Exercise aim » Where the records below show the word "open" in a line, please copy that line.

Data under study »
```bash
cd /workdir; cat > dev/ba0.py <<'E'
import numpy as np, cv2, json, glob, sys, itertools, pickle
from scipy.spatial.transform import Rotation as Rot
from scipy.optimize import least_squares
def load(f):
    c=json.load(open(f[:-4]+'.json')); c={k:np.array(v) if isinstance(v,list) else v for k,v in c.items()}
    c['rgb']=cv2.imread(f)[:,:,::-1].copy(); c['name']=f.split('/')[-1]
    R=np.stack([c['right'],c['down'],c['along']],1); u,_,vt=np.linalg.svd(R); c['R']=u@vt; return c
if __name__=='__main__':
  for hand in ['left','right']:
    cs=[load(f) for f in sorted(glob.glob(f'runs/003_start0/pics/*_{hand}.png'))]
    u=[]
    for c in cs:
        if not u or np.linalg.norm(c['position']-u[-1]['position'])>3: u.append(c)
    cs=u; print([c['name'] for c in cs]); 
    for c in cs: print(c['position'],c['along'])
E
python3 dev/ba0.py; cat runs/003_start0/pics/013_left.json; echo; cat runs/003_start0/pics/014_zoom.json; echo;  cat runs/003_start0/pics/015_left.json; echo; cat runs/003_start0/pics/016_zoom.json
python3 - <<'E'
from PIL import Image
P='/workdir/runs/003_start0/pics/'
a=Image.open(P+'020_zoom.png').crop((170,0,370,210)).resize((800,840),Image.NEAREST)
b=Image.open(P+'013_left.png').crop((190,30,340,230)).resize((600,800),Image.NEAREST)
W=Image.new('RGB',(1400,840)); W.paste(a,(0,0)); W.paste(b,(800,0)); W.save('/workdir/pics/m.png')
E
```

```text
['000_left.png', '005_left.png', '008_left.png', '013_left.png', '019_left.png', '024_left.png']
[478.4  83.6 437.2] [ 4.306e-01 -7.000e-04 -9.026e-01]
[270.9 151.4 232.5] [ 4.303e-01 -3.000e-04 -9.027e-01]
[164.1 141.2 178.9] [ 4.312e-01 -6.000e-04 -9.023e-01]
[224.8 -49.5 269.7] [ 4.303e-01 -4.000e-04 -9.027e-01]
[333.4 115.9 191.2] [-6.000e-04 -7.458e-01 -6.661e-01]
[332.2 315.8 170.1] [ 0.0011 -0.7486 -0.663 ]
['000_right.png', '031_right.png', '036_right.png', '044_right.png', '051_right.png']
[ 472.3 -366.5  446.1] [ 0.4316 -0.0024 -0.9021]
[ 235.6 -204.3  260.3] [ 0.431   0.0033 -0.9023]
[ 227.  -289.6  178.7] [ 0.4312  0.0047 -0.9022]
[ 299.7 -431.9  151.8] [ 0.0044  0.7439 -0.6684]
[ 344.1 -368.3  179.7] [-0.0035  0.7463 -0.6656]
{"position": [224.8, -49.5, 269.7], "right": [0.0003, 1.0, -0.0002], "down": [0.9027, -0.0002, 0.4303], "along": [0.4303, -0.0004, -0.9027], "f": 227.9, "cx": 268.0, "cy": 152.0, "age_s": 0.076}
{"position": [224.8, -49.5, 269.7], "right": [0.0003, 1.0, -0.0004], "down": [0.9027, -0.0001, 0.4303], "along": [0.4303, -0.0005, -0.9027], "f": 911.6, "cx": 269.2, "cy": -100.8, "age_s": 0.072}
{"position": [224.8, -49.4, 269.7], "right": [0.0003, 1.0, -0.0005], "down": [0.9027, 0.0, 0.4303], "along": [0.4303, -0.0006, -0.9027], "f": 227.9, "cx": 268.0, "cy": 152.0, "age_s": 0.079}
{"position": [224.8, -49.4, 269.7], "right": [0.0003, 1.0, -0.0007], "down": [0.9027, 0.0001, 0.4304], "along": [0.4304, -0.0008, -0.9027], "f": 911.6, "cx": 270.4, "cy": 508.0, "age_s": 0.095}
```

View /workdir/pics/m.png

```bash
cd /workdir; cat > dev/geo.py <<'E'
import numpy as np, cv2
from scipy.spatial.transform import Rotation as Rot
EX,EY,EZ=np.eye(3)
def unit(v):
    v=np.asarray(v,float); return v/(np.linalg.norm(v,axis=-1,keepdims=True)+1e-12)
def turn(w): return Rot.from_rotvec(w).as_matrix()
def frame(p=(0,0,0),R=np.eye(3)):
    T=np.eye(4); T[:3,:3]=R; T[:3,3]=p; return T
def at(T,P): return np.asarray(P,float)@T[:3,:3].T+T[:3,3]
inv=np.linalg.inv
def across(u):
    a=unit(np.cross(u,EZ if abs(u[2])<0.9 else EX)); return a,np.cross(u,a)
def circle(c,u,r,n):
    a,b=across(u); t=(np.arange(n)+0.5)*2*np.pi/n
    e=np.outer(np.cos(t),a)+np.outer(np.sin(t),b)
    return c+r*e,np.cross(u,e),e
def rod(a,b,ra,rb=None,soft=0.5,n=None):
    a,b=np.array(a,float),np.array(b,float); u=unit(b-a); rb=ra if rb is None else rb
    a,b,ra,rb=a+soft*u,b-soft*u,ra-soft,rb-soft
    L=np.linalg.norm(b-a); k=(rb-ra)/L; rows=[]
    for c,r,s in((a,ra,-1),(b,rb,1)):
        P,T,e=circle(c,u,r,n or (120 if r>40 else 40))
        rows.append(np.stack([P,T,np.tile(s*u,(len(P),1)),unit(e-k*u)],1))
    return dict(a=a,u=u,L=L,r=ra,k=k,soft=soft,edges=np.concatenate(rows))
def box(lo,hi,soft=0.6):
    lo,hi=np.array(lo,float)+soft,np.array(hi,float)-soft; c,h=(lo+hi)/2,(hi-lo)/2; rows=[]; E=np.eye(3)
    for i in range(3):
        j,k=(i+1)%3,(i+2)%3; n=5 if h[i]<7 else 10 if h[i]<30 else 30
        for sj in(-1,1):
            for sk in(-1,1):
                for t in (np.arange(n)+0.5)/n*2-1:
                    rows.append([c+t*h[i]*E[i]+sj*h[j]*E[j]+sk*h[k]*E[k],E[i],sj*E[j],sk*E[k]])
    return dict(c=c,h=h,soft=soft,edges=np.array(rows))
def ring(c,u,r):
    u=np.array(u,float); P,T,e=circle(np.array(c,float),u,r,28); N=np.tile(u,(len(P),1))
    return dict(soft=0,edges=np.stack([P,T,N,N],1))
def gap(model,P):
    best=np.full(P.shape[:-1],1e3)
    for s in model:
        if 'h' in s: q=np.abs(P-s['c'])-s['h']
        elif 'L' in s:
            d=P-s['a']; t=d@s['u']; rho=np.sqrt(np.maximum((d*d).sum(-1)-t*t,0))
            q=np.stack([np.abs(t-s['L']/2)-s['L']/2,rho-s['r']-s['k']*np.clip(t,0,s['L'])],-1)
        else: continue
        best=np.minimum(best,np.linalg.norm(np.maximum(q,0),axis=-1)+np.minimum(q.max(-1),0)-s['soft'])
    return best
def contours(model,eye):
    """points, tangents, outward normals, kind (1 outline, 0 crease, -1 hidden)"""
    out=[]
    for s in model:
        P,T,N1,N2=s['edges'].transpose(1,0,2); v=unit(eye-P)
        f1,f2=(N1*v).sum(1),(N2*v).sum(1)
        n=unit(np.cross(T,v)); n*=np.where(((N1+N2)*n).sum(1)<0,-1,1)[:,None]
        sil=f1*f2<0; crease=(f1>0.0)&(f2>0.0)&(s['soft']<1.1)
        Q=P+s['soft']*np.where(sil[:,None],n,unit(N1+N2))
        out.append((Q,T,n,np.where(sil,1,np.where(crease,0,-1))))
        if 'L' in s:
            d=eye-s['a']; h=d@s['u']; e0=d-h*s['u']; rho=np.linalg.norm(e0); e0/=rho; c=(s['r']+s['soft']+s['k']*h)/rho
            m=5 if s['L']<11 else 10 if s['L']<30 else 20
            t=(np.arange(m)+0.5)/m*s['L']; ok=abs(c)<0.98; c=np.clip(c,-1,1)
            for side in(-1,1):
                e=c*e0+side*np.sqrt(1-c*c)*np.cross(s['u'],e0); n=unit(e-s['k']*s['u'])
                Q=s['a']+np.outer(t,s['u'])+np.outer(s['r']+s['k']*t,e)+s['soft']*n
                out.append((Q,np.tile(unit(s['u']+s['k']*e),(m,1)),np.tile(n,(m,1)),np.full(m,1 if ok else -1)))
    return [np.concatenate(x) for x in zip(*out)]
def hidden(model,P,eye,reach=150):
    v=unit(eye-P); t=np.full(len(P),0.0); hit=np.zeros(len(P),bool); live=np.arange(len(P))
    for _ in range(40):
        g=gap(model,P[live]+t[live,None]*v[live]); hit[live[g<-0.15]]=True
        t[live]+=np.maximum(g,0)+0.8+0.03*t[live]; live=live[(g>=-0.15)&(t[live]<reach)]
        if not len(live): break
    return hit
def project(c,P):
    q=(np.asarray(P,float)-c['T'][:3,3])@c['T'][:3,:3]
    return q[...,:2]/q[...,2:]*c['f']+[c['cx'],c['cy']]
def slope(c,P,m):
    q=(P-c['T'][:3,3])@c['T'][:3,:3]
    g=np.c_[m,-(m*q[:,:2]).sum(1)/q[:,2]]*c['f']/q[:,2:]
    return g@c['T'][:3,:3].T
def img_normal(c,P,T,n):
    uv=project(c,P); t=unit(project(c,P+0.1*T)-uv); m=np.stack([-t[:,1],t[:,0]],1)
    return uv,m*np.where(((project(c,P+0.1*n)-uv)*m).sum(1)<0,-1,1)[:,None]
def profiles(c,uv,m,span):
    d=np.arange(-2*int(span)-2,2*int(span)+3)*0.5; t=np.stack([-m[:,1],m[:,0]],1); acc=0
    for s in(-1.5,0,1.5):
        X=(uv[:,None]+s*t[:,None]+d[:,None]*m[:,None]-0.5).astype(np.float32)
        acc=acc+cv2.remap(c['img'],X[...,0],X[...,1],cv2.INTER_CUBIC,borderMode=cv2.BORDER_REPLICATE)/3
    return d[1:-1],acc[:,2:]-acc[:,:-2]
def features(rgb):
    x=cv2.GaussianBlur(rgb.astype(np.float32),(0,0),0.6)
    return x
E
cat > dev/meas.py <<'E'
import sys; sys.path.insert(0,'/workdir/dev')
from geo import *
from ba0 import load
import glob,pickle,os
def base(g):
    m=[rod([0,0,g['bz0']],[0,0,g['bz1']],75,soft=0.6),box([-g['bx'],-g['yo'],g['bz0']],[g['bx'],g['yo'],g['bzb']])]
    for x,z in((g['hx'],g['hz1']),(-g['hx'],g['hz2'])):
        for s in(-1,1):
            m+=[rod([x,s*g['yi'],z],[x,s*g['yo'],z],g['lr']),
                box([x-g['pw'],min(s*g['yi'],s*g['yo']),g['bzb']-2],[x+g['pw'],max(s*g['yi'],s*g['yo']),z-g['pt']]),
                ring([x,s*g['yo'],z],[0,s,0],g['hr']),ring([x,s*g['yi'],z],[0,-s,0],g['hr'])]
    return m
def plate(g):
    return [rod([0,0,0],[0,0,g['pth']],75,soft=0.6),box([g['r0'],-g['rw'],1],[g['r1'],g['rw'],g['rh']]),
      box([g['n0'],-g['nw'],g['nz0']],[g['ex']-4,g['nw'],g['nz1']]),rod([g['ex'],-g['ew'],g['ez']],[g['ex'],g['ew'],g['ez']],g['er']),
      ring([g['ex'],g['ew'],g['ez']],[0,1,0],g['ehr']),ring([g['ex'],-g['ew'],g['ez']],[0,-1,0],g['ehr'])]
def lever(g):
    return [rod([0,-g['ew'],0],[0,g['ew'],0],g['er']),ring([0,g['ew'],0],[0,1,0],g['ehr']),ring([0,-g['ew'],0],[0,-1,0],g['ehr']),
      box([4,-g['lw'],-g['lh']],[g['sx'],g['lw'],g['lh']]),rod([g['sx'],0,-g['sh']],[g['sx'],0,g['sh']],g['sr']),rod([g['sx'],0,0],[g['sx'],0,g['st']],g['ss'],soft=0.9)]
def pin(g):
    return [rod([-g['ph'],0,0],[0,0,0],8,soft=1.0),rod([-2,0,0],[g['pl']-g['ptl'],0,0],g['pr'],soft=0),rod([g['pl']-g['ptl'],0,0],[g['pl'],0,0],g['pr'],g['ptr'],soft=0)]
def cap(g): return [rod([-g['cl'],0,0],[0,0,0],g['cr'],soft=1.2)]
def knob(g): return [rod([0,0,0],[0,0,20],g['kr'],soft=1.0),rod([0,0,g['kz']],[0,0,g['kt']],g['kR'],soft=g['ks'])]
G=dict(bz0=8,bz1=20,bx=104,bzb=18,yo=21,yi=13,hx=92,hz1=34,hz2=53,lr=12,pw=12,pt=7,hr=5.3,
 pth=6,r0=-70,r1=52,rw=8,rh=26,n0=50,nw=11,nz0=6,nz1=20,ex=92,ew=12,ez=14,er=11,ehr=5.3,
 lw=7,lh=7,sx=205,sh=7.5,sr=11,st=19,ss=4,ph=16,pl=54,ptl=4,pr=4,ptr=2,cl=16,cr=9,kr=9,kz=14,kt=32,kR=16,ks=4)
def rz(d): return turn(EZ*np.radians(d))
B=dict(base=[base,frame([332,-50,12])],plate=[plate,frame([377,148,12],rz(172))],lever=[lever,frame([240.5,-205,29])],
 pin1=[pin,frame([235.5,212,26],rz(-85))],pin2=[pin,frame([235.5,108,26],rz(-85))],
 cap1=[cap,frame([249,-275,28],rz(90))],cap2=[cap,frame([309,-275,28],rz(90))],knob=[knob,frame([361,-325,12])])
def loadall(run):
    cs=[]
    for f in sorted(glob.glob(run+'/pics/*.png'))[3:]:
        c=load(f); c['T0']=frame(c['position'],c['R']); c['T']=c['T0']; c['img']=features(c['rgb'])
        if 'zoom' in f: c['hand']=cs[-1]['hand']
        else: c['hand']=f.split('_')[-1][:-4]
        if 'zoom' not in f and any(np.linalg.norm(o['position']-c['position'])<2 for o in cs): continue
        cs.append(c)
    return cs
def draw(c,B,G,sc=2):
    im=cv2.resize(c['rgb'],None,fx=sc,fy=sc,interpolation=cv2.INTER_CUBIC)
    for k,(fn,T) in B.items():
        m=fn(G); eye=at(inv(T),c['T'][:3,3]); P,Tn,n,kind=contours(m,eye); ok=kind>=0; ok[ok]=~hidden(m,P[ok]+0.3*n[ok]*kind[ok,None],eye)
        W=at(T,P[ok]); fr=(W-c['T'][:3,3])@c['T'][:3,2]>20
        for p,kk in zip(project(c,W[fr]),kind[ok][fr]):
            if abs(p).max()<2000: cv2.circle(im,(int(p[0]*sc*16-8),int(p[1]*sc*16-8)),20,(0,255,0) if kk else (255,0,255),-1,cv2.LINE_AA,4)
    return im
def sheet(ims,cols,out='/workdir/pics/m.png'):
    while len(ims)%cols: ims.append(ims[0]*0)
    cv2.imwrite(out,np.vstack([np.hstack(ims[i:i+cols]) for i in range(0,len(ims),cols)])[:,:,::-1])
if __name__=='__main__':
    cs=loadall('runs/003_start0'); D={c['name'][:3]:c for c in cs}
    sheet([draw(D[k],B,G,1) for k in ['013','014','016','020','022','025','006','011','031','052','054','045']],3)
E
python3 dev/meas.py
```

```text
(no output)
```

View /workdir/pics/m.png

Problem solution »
    c=json.load(open(f[:-4]+'.json')); c={k:np.array(v) if isinstance(v,list) else v for k,v in c.items()}
a=Image.open(P+'020_zoom.png').crop((170,0,370,210)).resize((800,840),Image.NEAREST)
b=Image.open(P+'013_left.png').crop((190,30,340,230)).resize((600,800),Image.NEAREST)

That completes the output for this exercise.